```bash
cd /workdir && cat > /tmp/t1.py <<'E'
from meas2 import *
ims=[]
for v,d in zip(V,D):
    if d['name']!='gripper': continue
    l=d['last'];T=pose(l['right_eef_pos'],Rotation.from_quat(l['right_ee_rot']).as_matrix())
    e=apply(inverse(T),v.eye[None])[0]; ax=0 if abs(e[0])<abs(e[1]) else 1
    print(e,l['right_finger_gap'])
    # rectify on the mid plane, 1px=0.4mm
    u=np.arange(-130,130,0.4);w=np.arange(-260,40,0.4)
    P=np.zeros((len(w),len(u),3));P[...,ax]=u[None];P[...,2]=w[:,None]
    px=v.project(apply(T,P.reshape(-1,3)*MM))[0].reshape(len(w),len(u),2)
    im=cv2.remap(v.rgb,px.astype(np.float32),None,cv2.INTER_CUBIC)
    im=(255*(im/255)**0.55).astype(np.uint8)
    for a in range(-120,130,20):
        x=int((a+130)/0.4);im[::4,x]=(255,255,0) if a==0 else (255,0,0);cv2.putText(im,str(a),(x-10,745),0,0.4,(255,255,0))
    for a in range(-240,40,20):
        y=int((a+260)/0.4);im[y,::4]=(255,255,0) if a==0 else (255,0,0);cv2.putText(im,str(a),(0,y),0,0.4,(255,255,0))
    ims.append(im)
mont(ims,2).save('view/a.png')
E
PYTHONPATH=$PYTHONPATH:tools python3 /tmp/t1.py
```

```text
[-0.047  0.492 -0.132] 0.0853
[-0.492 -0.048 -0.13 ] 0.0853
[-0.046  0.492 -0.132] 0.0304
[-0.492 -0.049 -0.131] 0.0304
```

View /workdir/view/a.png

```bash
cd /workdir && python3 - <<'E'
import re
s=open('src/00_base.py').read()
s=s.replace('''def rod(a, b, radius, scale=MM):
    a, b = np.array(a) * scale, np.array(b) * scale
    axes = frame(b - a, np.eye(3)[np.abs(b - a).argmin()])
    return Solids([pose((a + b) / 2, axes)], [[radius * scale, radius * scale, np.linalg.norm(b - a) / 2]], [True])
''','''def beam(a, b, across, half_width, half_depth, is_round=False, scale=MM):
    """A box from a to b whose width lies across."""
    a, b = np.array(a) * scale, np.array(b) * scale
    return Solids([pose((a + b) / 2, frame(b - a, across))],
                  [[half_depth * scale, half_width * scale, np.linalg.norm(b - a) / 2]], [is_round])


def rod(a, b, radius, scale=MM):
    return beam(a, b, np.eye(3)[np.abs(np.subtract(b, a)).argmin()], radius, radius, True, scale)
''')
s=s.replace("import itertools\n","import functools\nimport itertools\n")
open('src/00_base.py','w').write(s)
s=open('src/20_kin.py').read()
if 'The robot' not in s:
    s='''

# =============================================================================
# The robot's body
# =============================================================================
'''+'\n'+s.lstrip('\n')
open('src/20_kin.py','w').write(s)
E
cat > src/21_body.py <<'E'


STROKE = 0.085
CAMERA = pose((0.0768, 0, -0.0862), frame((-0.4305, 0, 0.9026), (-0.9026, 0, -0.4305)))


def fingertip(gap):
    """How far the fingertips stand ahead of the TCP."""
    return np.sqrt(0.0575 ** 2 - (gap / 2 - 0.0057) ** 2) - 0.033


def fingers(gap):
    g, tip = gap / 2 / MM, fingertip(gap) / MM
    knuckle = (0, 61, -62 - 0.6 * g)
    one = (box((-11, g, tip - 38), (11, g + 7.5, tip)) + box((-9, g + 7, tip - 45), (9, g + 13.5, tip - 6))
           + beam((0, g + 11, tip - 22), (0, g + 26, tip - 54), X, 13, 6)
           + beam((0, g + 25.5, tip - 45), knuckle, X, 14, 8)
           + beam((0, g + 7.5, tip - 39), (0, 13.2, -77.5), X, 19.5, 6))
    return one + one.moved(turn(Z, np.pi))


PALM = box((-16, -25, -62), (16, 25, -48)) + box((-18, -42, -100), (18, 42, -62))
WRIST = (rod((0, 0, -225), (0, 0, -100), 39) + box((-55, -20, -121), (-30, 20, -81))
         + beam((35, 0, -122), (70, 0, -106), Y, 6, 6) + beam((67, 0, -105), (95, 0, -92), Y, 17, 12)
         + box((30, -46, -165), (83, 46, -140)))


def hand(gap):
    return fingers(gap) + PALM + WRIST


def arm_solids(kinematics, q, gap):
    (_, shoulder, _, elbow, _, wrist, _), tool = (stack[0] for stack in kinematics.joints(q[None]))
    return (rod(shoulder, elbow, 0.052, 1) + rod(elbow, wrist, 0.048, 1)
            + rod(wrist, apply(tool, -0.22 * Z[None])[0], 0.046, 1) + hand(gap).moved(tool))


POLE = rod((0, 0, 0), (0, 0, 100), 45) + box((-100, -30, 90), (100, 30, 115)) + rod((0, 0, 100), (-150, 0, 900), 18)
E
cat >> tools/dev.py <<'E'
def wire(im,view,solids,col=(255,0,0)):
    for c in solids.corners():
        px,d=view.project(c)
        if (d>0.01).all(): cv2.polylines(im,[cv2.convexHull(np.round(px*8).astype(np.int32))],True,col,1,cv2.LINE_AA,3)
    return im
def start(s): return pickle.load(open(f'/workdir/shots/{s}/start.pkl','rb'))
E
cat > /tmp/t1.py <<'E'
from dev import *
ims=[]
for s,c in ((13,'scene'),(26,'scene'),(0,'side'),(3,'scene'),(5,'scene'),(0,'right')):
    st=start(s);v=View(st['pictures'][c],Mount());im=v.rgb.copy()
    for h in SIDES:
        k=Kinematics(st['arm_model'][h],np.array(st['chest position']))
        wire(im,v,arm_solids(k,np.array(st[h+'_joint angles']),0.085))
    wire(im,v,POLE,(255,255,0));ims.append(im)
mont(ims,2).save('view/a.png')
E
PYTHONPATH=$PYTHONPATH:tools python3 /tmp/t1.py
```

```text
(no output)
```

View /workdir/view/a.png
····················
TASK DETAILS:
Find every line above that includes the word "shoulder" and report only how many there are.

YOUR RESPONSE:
2